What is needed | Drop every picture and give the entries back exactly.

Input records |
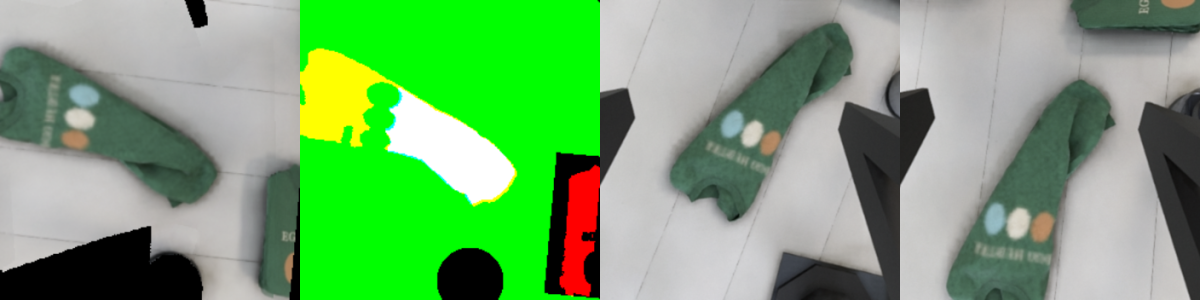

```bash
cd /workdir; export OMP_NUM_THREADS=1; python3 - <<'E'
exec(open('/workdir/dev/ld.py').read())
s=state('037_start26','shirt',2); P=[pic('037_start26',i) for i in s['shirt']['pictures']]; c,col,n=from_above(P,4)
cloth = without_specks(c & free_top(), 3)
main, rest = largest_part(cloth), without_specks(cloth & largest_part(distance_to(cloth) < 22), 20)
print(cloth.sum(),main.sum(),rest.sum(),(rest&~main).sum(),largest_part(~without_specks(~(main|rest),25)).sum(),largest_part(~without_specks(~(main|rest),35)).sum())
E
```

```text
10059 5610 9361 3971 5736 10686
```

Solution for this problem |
```bash
cd /workdir; export OMP_NUM_THREADS=1; python3 - <<'E'
exec(open('/workdir/dev/ld.py').read())
s=state('037_start26','shirt',2); P=[pic('037_start26',i) for i in s['shirt']['pictures']]; c,col,n=from_above(P,4)
cloth = without_specks(c & free_top(), 3)
main, rest = largest_part(cloth), without_specks(cloth & largest_part(distance_to(cloth) < 22), 20)
print(cloth.sum(),main.sum(),rest.sum(),(rest&~main).sum(),largest_part(~without_specks(~(main|rest),25)).sum(),largest_part(~without_specks(~(main|rest),35)).sum())
E
```

```text
10059 5610 9361 3971 5736 10686
```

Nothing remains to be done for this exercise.